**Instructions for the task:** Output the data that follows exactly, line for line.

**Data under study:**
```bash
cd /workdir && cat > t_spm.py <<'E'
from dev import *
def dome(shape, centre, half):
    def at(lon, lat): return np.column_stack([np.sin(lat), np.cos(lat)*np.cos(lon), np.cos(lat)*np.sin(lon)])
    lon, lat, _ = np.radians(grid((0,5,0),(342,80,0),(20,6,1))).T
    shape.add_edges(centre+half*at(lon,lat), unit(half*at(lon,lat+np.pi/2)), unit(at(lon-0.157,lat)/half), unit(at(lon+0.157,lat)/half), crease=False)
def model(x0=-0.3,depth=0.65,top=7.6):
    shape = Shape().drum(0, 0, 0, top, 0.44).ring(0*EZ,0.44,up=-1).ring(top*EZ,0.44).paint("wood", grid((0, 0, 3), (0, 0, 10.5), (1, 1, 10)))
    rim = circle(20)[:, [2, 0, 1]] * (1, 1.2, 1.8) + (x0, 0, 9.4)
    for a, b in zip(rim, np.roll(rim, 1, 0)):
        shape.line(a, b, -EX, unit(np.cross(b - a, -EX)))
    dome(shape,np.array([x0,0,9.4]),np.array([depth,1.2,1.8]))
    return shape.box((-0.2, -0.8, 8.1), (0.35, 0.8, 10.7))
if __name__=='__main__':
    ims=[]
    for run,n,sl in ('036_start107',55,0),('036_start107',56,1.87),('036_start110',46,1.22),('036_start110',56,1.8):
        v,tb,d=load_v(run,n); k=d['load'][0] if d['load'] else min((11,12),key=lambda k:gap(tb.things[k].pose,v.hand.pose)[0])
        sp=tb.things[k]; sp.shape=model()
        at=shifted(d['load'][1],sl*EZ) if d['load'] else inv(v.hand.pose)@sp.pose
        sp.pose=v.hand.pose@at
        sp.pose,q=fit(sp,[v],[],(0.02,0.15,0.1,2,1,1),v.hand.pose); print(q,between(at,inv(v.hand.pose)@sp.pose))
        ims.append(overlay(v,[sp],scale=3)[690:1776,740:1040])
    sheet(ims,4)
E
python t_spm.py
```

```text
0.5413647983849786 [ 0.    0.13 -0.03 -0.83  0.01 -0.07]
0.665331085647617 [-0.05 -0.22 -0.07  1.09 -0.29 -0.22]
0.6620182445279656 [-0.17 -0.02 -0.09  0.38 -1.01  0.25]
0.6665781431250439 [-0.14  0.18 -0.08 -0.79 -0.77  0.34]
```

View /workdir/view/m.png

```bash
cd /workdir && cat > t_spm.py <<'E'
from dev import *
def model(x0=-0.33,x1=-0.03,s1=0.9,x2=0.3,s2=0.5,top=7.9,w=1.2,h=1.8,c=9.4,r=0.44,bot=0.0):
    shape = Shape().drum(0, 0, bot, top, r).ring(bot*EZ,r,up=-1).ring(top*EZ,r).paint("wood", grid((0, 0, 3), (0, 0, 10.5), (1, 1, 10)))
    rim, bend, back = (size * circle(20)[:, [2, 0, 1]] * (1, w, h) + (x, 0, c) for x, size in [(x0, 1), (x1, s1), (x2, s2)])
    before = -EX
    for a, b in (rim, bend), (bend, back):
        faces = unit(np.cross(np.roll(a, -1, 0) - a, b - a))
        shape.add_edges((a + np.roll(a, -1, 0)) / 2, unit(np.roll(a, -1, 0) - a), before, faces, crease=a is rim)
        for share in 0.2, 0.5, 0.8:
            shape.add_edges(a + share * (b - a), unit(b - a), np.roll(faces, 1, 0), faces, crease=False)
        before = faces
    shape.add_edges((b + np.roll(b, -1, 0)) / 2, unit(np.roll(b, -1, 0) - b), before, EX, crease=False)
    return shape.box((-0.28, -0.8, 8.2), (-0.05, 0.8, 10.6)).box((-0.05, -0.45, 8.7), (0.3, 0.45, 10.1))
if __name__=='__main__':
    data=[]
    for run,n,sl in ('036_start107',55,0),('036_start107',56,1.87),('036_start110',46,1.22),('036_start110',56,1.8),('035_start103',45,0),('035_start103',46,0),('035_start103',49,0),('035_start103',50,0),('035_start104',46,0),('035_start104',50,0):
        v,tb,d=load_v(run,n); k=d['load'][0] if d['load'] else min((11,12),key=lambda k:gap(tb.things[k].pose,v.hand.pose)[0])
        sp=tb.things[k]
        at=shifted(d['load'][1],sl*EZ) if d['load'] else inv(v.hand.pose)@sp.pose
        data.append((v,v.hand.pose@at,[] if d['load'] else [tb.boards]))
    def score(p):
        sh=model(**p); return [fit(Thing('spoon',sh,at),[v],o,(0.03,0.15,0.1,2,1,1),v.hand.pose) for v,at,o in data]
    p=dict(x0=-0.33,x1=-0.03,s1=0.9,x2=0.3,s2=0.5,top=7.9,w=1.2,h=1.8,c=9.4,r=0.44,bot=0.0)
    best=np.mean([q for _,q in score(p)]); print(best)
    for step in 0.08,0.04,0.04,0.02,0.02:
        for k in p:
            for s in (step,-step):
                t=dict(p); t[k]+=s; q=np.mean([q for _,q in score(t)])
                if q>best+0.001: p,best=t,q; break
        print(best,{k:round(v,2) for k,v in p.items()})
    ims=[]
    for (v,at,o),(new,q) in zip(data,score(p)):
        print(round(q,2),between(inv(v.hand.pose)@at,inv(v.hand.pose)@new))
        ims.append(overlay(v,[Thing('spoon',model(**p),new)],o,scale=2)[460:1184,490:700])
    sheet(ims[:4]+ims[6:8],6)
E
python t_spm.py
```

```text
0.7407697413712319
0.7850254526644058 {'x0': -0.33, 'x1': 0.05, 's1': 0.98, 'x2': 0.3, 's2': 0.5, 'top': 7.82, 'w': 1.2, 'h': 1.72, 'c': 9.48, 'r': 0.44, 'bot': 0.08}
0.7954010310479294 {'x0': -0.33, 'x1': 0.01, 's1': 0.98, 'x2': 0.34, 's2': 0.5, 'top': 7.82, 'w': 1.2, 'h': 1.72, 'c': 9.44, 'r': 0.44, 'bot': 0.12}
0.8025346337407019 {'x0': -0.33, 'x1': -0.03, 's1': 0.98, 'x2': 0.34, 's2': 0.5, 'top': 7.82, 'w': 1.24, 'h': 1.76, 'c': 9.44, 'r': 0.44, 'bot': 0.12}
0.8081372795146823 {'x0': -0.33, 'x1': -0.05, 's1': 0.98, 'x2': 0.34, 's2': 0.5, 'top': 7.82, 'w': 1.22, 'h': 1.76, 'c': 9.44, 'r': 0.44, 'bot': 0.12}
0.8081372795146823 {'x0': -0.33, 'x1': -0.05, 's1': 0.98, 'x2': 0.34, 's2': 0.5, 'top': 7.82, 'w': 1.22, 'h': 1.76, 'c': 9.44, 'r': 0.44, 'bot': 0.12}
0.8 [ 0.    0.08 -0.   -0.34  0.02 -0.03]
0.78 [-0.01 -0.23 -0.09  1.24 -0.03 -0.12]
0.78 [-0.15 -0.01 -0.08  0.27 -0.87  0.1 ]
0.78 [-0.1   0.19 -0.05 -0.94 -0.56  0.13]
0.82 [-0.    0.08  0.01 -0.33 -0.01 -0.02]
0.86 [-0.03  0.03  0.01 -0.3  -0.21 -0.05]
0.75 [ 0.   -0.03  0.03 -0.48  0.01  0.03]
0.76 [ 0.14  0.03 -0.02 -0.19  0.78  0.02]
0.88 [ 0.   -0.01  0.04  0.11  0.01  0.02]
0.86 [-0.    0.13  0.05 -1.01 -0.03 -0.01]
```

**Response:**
```bash
cd /workdir && cat > t_spm.py <<'E'
from dev import *
def dome(shape, centre, half):
    def at(lon, lat): return np.column_stack([np.sin(lat), np.cos(lat)*np.cos(lon), np.cos(lat)*np.sin(lon)])
    lon, lat, _ = np.radians(grid((0,5,0),(342,80,0),(20,6,1))).T
    shape.add_edges(centre+half*at(lon,lat), unit(half*at(lon,lat+np.pi/2)), unit(at(lon-0.157,lat)/half), unit(at(lon+0.157,lat)/half), crease=False)
def model(x0=-0.3,depth=0.65,top=7.6):
    shape = Shape().drum(0, 0, 0, top, 0.44).ring(0*EZ,0.44,up=-1).ring(top*EZ,0.44).paint("wood", grid((0, 0, 3), (0, 0, 10.5), (1, 1, 10)))
    rim = circle(20)[:, [2, 0, 1]] * (1, 1.2, 1.8) + (x0, 0, 9.4)
    for a, b in zip(rim, np.roll(rim, 1, 0)):
        shape.line(a, b, -EX, unit(np.cross(b - a, -EX)))
    dome(shape,np.array([x0,0,9.4]),np.array([depth,1.2,1.8]))
    return shape.box((-0.2, -0.8, 8.1), (0.35, 0.8, 10.7))
if __name__=='__main__':
    ims=[]
    for run,n,sl in ('036_start107',55,0),('036_start107',56,1.87),('036_start110',46,1.22),('036_start110',56,1.8):
        v,tb,d=load_v(run,n); k=d['load'][0] if d['load'] else min((11,12),key=lambda k:gap(tb.things[k].pose,v.hand.pose)[0])
        sp=tb.things[k]; sp.shape=model()
        at=shifted(d['load'][1],sl*EZ) if d['load'] else inv(v.hand.pose)@sp.pose
        sp.pose=v.hand.pose@at
        sp.pose,q=fit(sp,[v],[],(0.02,0.15,0.1,2,1,1),v.hand.pose); print(q,between(at,inv(v.hand.pose)@sp.pose))
        ims.append(overlay(v,[sp],scale=3)[690:1776,740:1040])
    sheet(ims,4)
E
python t_spm.py
```

```text
0.5413647983849786 [ 0.    0.13 -0.03 -0.83  0.01 -0.07]
0.665331085647617 [-0.05 -0.22 -0.07  1.09 -0.29 -0.22]
0.6620182445279656 [-0.17 -0.02 -0.09  0.38 -1.01  0.25]
0.6665781431250439 [-0.14  0.18 -0.08 -0.79 -0.77  0.34]
```

View /workdir/view/m.png

```bash
cd /workdir && cat > t_spm.py <<'E'
from dev import *
def model(x0=-0.33,x1=-0.03,s1=0.9,x2=0.3,s2=0.5,top=7.9,w=1.2,h=1.8,c=9.4,r=0.44,bot=0.0):
    shape = Shape().drum(0, 0, bot, top, r).ring(bot*EZ,r,up=-1).ring(top*EZ,r).paint("wood", grid((0, 0, 3), (0, 0, 10.5), (1, 1, 10)))
    rim, bend, back = (size * circle(20)[:, [2, 0, 1]] * (1, w, h) + (x, 0, c) for x, size in [(x0, 1), (x1, s1), (x2, s2)])
    before = -EX
    for a, b in (rim, bend), (bend, back):
        faces = unit(np.cross(np.roll(a, -1, 0) - a, b - a))
        shape.add_edges((a + np.roll(a, -1, 0)) / 2, unit(np.roll(a, -1, 0) - a), before, faces, crease=a is rim)
        for share in 0.2, 0.5, 0.8:
            shape.add_edges(a + share * (b - a), unit(b - a), np.roll(faces, 1, 0), faces, crease=False)
        before = faces
    shape.add_edges((b + np.roll(b, -1, 0)) / 2, unit(np.roll(b, -1, 0) - b), before, EX, crease=False)
    return shape.box((-0.28, -0.8, 8.2), (-0.05, 0.8, 10.6)).box((-0.05, -0.45, 8.7), (0.3, 0.45, 10.1))
if __name__=='__main__':
    data=[]
    for run,n,sl in ('036_start107',55,0),('036_start107',56,1.87),('036_start110',46,1.22),('036_start110',56,1.8),('035_start103',45,0),('035_start103',46,0),('035_start103',49,0),('035_start103',50,0),('035_start104',46,0),('035_start104',50,0):
        v,tb,d=load_v(run,n); k=d['load'][0] if d['load'] else min((11,12),key=lambda k:gap(tb.things[k].pose,v.hand.pose)[0])
        sp=tb.things[k]
        at=shifted(d['load'][1],sl*EZ) if d['load'] else inv(v.hand.pose)@sp.pose
        data.append((v,v.hand.pose@at,[] if d['load'] else [tb.boards]))
    def score(p):
        sh=model(**p); return [fit(Thing('spoon',sh,at),[v],o,(0.03,0.15,0.1,2,1,1),v.hand.pose) for v,at,o in data]
    p=dict(x0=-0.33,x1=-0.03,s1=0.9,x2=0.3,s2=0.5,top=7.9,w=1.2,h=1.8,c=9.4,r=0.44,bot=0.0)
    best=np.mean([q for _,q in score(p)]); print(best)
    for step in 0.08,0.04,0.04,0.02,0.02:
        for k in p:
            for s in (step,-step):
                t=dict(p); t[k]+=s; q=np.mean([q for _,q in score(t)])
                if q>best+0.001: p,best=t,q; break
        print(best,{k:round(v,2) for k,v in p.items()})
    ims=[]
    for (v,at,o),(new,q) in zip(data,score(p)):
        print(round(q,2),between(inv(v.hand.pose)@at,inv(v.hand.pose)@new))
        ims.append(overlay(v,[Thing('spoon',model(**p),new)],o,scale=2)[460:1184,490:700])
    sheet(ims[:4]+ims[6:8],6)
E
python t_spm.py
```

```text
0.7407697413712319
0.7850254526644058 {'x0': -0.33, 'x1': 0.05, 's1': 0.98, 'x2': 0.3, 's2': 0.5, 'top': 7.82, 'w': 1.2, 'h': 1.72, 'c': 9.48, 'r': 0.44, 'bot': 0.08}
0.7954010310479294 {'x0': -0.33, 'x1': 0.01, 's1': 0.98, 'x2': 0.34, 's2': 0.5, 'top': 7.82, 'w': 1.2, 'h': 1.72, 'c': 9.44, 'r': 0.44, 'bot': 0.12}
0.8025346337407019 {'x0': -0.33, 'x1': -0.03, 's1': 0.98, 'x2': 0.34, 's2': 0.5, 'top': 7.82, 'w': 1.24, 'h': 1.76, 'c': 9.44, 'r': 0.44, 'bot': 0.12}
0.8081372795146823 {'x0': -0.33, 'x1': -0.05, 's1': 0.98, 'x2': 0.34, 's2': 0.5, 'top': 7.82, 'w': 1.22, 'h': 1.76, 'c': 9.44, 'r': 0.44, 'bot': 0.12}
0.8081372795146823 {'x0': -0.33, 'x1': -0.05, 's1': 0.98, 'x2': 0.34, 's2': 0.5, 'top': 7.82, 'w': 1.22, 'h': 1.76, 'c': 9.44, 'r': 0.44, 'bot': 0.12}
0.8 [ 0.    0.08 -0.   -0.34  0.02 -0.03]
0.78 [-0.01 -0.23 -0.09  1.24 -0.03 -0.12]
0.78 [-0.15 -0.01 -0.08  0.27 -0.87  0.1 ]
0.78 [-0.1   0.19 -0.05 -0.94 -0.56  0.13]
0.82 [-0.    0.08  0.01 -0.33 -0.01 -0.02]
0.86 [-0.03  0.03  0.01 -0.3  -0.21 -0.05]
0.75 [ 0.   -0.03  0.03 -0.48  0.01  0.03]
0.76 [ 0.14  0.03 -0.02 -0.19  0.78  0.02]
0.88 [ 0.   -0.01  0.04  0.11  0.01  0.02]
0.86 [-0.    0.13  0.05 -1.01 -0.03 -0.01]
```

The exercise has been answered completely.